Dopo Fagioli, è rientrato nel giro azzurro anche lui. Il centrocampista ex Milan, ora al Newcastle, ha appena finito di scontare la squalifica per aver scommesso su partite di calcio, sia in Italia sia nella Premier. «Ha fatto tutta la preparazione: il ragazzo ha riflettuto molto su quanto accaduto ed è uno di quelli con cui ho parlato di più, per questo l'ho riportato subito».

La concretezza

Non sarà più un’Italia in cerca d’autore, né una nazionale in cerca di una identità. Spalletti ha le idee chiare e sembra voler plasmare un gruppo concreto. Anche questa è una bella novità. «Voglio che tutti si sentano dentro al progetto, non voglio ingabbiare il talento dei miei giocatori e tolgo la complicanza del tempo limitato se è la difficoltà».

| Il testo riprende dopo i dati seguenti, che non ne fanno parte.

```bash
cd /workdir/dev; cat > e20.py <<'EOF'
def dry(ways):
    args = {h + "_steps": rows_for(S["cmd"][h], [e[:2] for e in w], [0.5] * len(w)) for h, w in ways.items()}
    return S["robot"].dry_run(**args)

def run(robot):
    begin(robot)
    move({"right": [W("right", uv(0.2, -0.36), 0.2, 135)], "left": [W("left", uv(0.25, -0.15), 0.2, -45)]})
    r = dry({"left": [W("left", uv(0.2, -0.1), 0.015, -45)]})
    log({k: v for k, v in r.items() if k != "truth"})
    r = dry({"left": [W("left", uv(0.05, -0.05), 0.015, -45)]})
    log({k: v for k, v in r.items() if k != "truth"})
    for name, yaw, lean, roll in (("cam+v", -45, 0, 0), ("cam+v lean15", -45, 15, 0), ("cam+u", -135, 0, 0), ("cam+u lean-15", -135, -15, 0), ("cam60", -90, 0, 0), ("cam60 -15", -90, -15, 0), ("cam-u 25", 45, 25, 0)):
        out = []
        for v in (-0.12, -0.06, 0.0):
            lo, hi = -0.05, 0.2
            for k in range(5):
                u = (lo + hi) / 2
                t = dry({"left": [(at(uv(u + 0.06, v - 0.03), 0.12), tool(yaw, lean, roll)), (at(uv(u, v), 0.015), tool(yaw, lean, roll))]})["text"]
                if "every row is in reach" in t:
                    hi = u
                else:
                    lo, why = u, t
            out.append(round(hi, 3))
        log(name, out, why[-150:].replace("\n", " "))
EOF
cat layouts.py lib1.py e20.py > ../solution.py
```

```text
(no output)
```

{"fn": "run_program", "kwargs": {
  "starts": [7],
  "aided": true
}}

La Nations League è un mini torneo feroce, 6 gare in 68 giorni, che qualificherà le prime due dei 4 gironi ai quarti previsti a marzo 2025. Sarà solo una marcia di avvicinamento alle qualificazioni al Mondiale 2026, vero obiettivo della Nazionale che non può permettersi un altro flop. Anche questo deve cambiare. «Darò più libertà e leggerezza ai miei giocatori», ha detto ancora Spalletti.

Soffia il wind of change, si sente. Intanto ci sono certezze, quelle che non crollano mai. Come i discorsi in aula magna del ct, pieni di pathos, ragione e sentimento. «Dieci minuti - ha detto Spalletti - nei quali i calciatori mi sono sembrati attenti».